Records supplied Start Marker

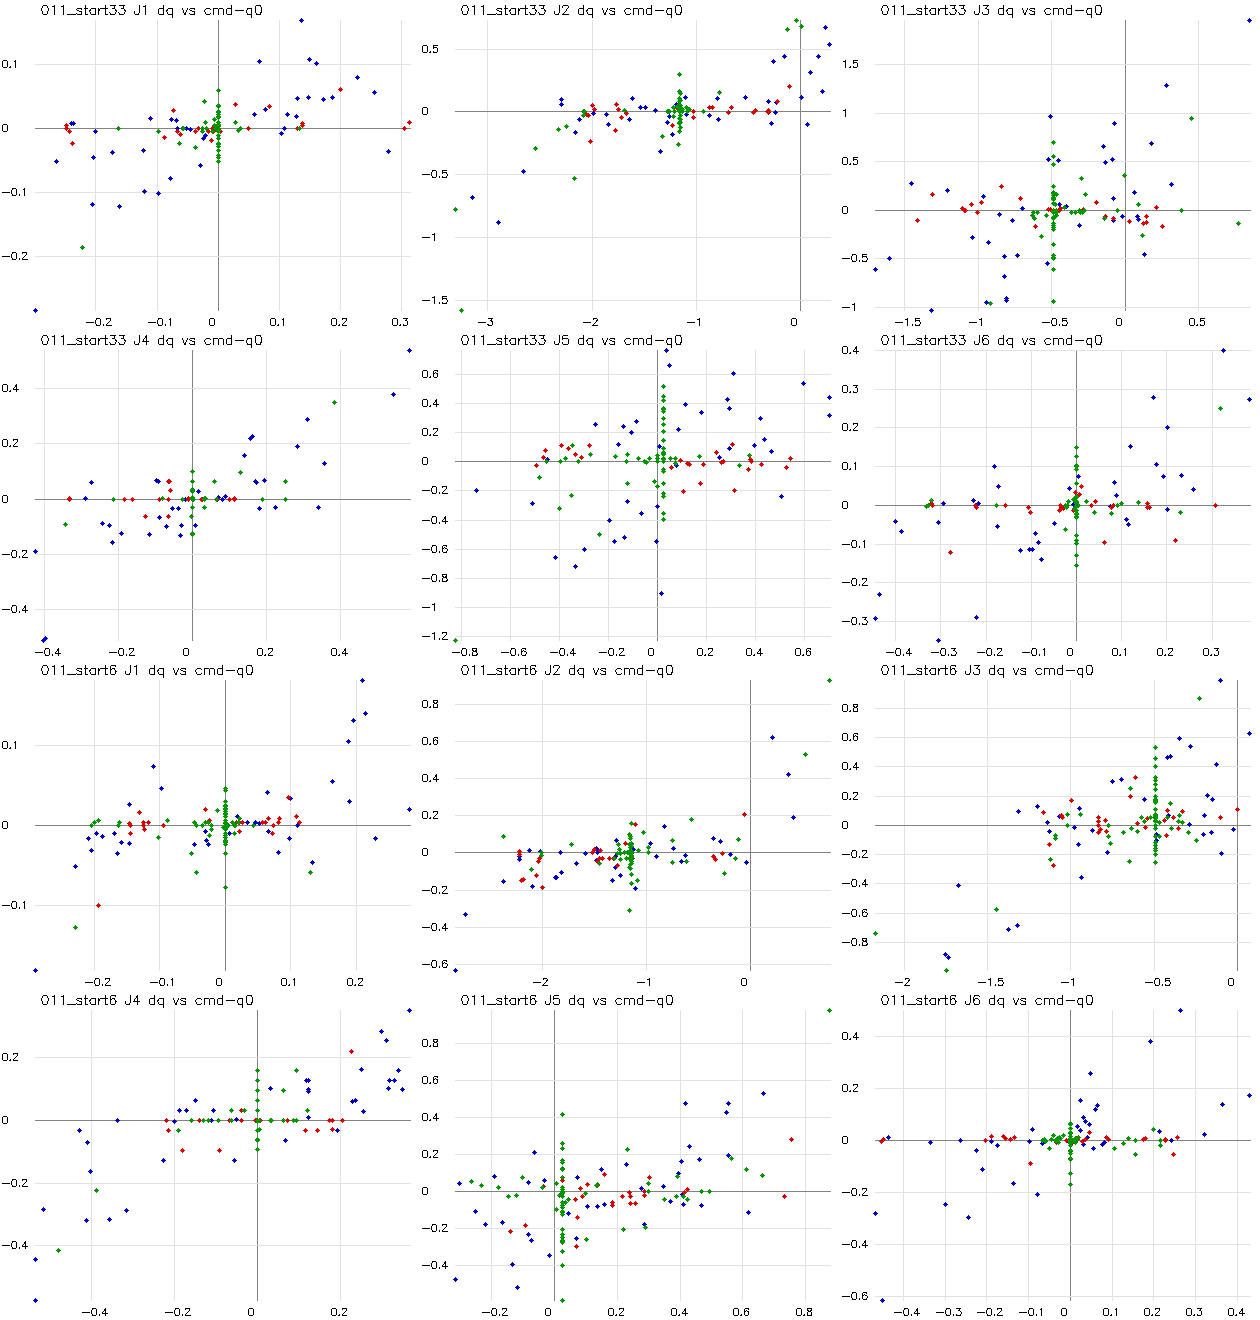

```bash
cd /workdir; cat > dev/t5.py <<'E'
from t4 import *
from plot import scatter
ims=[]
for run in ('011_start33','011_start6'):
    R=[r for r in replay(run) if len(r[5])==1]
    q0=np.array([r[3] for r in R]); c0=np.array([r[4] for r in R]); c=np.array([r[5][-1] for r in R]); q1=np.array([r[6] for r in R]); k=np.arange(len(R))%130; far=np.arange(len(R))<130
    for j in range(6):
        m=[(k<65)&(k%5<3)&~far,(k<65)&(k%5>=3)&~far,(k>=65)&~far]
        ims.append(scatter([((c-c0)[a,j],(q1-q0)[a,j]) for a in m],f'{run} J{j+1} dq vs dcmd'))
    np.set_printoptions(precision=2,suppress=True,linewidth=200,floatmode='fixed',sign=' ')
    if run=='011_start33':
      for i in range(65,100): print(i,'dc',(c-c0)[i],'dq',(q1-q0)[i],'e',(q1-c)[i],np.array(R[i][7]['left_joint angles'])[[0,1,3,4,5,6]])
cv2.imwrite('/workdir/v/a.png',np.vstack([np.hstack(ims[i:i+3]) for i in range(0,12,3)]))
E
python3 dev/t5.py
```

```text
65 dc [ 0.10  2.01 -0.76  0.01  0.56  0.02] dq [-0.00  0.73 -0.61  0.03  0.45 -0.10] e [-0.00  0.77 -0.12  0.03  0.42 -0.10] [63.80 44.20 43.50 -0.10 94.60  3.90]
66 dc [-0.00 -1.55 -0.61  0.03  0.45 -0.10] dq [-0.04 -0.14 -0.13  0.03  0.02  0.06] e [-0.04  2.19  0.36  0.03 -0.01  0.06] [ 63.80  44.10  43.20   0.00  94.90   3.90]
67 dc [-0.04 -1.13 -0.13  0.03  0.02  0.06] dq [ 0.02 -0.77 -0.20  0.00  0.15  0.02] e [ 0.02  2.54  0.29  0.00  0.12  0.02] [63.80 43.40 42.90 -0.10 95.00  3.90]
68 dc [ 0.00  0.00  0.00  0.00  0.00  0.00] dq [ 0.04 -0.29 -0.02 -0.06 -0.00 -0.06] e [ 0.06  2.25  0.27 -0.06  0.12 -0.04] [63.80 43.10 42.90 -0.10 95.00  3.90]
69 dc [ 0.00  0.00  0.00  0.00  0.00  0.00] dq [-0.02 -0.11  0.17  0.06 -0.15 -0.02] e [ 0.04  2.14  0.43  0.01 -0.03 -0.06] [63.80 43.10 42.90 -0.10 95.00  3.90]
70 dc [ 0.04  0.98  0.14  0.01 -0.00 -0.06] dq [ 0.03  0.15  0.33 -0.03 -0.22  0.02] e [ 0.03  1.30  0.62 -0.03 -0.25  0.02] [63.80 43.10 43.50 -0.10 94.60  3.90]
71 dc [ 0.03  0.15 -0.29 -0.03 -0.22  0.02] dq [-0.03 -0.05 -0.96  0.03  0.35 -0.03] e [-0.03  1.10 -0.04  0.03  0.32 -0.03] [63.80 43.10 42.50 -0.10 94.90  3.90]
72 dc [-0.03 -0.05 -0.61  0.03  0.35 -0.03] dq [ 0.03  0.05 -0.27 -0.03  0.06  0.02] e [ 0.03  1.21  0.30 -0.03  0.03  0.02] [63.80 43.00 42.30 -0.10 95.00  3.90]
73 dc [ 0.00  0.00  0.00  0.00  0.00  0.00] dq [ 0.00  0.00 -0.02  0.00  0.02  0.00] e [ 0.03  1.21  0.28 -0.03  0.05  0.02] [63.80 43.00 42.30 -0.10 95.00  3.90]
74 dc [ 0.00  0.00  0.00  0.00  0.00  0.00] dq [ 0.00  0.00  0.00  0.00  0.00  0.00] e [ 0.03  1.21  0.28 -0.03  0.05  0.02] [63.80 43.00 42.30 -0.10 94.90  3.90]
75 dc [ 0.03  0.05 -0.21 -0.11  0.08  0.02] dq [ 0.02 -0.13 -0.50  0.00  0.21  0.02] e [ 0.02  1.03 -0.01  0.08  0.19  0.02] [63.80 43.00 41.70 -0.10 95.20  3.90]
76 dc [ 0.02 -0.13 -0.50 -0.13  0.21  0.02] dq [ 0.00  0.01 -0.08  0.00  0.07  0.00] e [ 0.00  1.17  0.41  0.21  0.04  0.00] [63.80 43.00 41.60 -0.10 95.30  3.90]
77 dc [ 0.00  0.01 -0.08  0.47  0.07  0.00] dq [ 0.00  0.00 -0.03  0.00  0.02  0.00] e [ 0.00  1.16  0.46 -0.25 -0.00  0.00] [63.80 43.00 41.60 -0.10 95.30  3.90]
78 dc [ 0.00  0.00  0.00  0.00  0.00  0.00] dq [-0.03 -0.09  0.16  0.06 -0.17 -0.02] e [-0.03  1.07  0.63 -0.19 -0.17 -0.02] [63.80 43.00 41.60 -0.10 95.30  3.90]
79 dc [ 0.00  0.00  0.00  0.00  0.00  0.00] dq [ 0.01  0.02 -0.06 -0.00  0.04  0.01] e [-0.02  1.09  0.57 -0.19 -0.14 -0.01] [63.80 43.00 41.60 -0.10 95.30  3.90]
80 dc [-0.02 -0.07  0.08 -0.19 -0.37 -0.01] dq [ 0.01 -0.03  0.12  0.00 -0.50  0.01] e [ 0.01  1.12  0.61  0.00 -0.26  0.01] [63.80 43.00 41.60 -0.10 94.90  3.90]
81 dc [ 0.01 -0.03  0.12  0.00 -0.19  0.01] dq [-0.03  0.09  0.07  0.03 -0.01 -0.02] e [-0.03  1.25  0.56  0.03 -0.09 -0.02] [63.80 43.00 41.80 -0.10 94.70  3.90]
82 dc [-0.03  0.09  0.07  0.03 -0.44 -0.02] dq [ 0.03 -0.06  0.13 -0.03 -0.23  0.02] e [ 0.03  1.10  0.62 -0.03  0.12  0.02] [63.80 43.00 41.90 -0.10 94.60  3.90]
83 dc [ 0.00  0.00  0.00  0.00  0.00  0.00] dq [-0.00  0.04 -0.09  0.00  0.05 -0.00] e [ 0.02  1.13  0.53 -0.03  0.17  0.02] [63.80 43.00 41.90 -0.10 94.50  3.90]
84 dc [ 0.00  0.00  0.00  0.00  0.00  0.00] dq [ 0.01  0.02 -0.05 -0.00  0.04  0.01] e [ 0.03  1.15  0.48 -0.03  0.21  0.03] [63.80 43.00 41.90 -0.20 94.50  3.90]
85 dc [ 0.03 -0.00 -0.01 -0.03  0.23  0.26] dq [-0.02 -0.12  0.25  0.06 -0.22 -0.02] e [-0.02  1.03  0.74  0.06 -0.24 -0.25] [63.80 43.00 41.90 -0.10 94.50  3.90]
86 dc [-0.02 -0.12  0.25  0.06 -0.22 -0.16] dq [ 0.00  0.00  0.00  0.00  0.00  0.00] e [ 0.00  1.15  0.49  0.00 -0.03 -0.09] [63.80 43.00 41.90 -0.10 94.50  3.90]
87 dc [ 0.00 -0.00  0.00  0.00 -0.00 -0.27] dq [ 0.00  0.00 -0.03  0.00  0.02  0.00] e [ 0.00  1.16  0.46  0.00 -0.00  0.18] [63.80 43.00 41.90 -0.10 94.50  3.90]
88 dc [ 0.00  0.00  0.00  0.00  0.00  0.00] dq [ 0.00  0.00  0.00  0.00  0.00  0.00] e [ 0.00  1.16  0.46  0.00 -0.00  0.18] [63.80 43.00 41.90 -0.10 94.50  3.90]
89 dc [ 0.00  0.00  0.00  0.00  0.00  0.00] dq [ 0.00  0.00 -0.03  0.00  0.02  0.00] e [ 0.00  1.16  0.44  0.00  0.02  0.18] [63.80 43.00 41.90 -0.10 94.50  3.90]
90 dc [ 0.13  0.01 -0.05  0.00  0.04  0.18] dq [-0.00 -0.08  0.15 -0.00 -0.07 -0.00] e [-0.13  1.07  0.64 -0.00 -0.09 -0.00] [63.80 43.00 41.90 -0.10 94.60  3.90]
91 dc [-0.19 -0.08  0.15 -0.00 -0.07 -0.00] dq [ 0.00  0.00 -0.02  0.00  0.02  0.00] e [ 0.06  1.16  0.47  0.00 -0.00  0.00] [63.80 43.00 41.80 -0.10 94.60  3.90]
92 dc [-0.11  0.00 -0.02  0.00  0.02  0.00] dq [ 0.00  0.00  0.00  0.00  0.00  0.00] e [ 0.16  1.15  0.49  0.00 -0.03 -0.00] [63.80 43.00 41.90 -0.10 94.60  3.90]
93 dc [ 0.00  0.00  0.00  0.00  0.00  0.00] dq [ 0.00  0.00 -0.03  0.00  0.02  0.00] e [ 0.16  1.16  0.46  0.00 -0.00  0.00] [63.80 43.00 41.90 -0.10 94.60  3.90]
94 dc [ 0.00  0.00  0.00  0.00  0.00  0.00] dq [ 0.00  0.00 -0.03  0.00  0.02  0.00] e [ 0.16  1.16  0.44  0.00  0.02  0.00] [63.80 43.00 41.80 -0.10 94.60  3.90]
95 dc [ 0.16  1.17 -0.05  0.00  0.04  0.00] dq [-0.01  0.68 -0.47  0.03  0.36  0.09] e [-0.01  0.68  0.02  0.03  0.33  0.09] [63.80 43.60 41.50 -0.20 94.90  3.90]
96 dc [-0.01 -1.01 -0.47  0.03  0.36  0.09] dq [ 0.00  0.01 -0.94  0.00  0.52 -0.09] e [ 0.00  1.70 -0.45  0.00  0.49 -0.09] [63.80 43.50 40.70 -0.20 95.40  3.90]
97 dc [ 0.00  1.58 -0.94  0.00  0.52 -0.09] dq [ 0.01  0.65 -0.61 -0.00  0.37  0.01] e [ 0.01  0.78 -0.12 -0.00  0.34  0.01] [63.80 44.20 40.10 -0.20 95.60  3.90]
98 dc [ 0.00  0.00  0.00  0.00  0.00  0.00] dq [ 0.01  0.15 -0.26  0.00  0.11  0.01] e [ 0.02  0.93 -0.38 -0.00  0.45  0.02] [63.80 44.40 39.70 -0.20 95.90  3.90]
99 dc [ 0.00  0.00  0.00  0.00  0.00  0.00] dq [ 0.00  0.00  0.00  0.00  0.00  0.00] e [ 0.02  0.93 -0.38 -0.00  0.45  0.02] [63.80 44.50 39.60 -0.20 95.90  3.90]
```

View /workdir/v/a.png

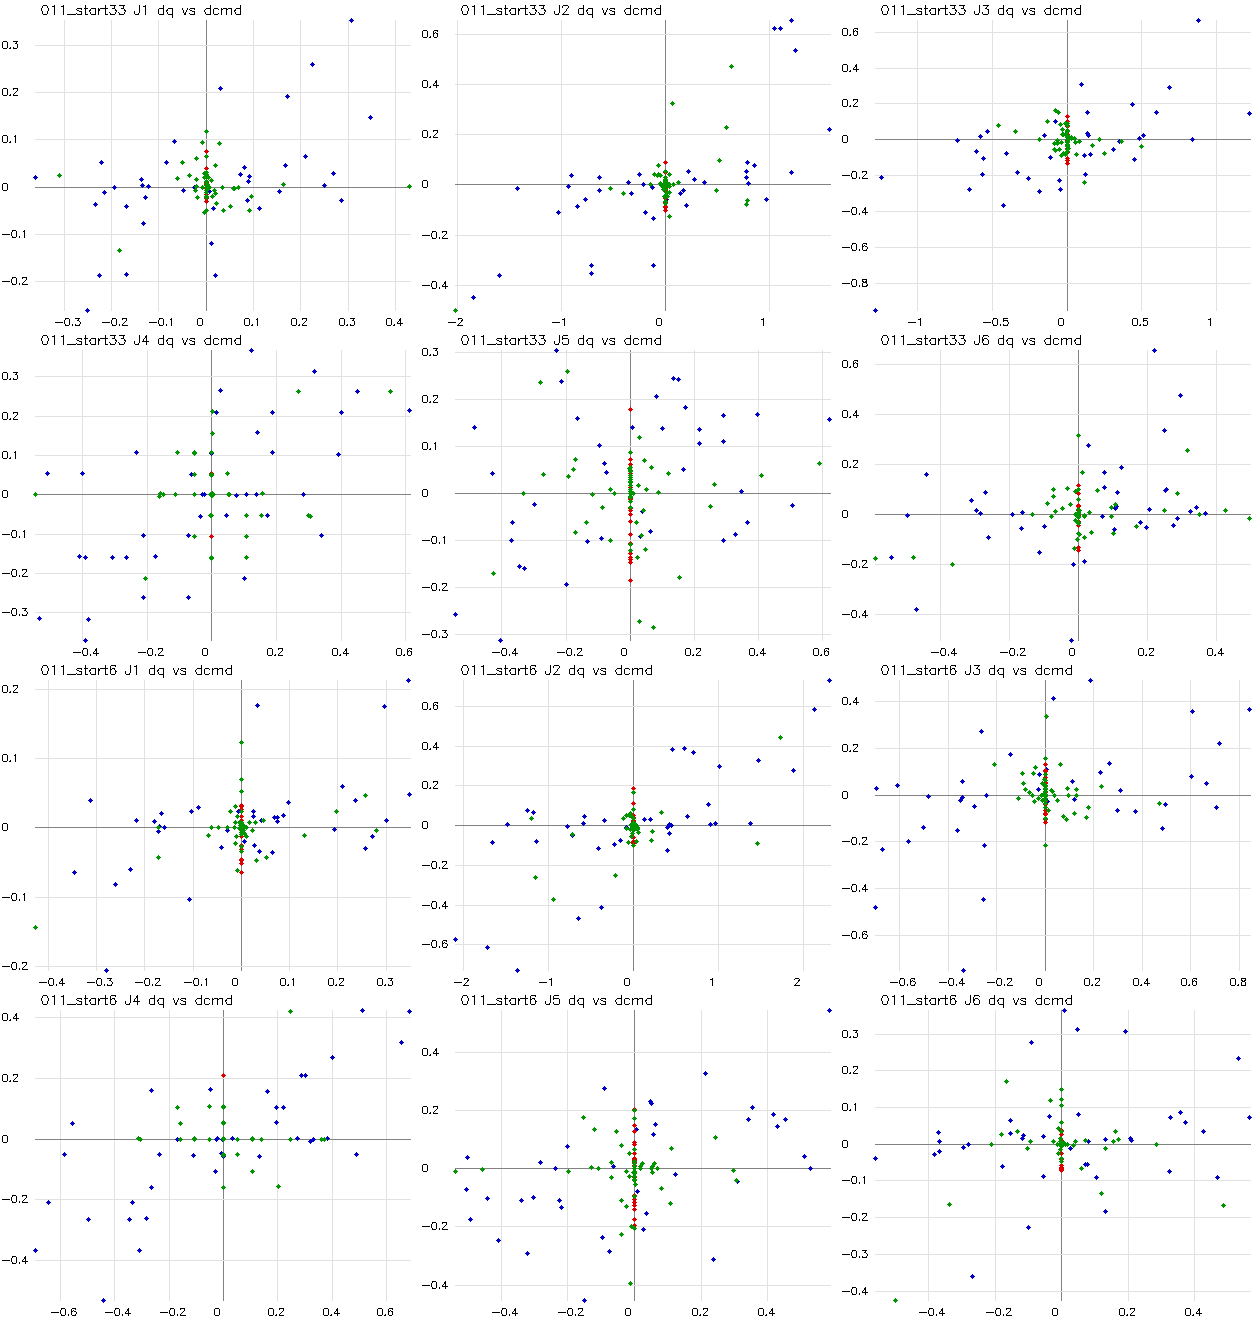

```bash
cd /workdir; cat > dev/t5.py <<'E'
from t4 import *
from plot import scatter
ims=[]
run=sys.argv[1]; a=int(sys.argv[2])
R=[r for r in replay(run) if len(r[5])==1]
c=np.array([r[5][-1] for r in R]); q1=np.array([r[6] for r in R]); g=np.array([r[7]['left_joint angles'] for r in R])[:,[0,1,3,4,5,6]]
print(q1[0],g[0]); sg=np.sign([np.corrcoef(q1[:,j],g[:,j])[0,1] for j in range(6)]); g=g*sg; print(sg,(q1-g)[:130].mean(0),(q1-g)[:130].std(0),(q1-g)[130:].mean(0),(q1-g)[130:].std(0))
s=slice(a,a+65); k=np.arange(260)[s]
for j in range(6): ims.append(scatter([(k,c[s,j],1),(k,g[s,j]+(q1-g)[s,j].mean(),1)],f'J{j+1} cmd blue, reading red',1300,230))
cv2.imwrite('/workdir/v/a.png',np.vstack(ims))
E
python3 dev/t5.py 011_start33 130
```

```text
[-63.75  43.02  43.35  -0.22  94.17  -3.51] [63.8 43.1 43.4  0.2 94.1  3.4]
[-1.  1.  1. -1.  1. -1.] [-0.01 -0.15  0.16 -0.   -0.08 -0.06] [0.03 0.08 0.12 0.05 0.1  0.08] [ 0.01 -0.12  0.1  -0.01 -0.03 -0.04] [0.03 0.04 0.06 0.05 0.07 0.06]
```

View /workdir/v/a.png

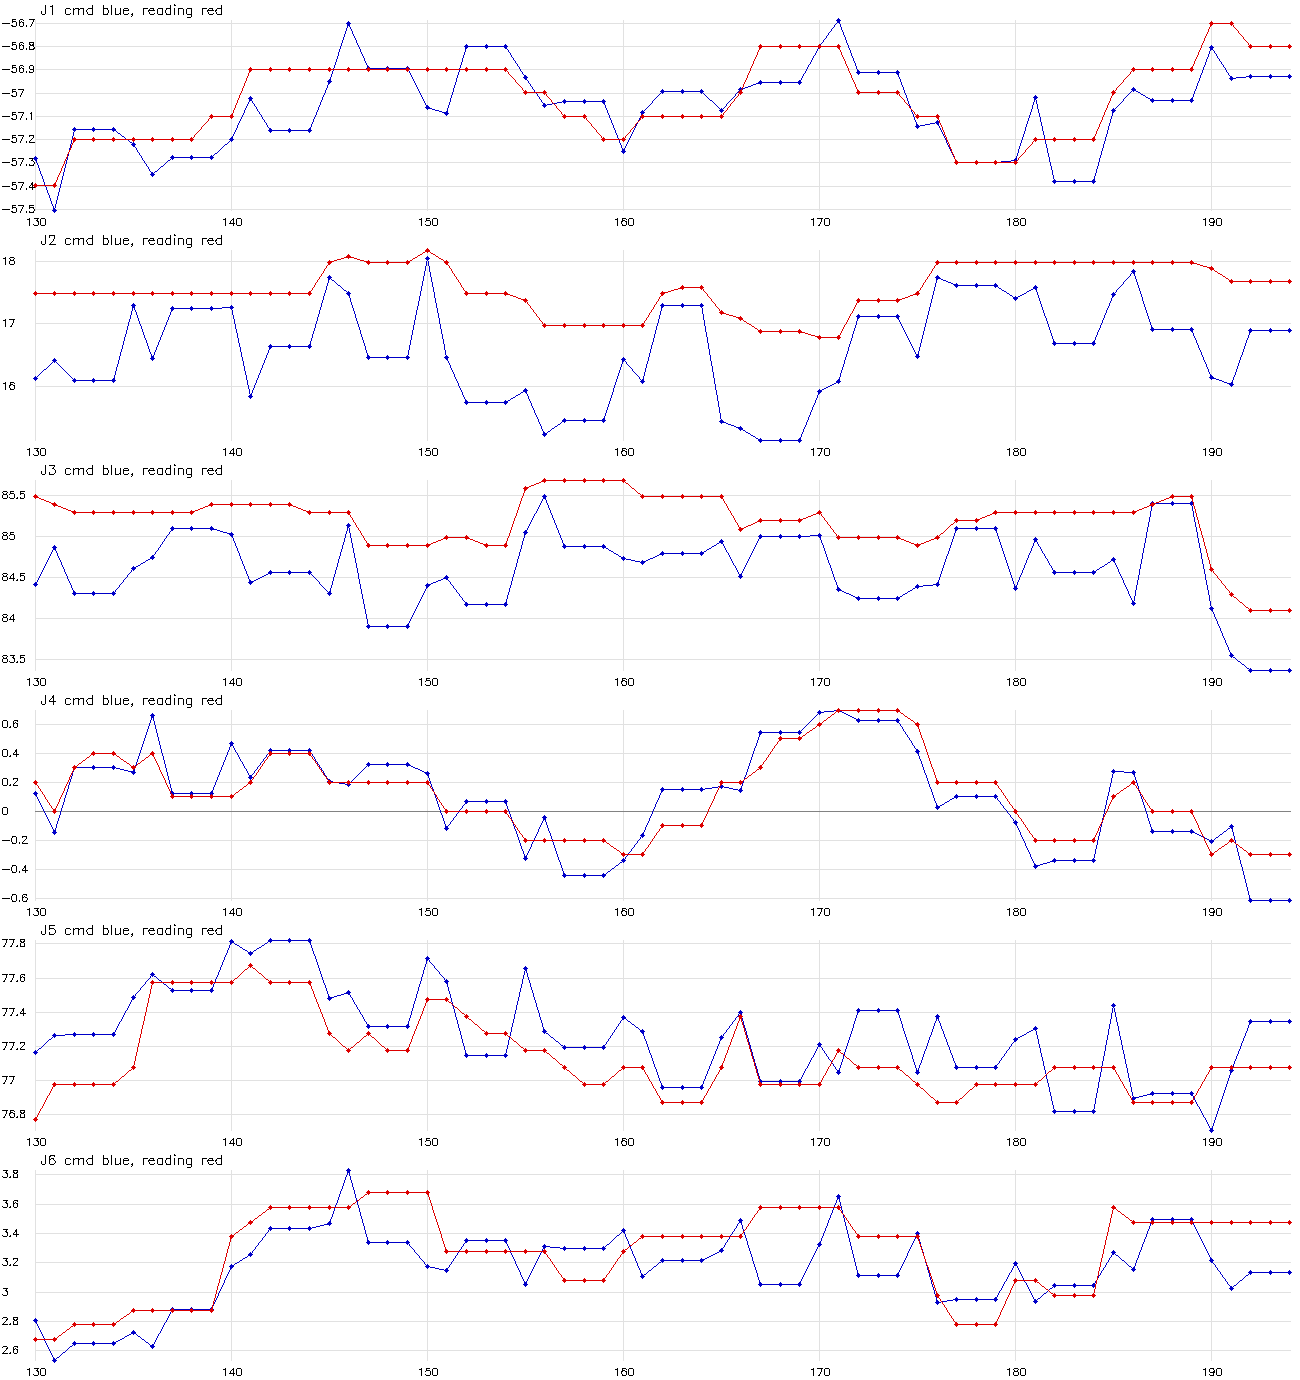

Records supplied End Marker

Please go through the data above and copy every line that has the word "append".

        ims.append(scatter([((c-c0)[a,j],(q1-q0)[a,j]) for a in m],f'{run} J{j+1} dq vs dcmd'))
for j in range(6): ims.append(scatter([(k,c[s,j],1),(k,g[s,j]+(q1-g)[s,j].mean(),1)],f'J{j+1} cmd blue, reading red',1300,230))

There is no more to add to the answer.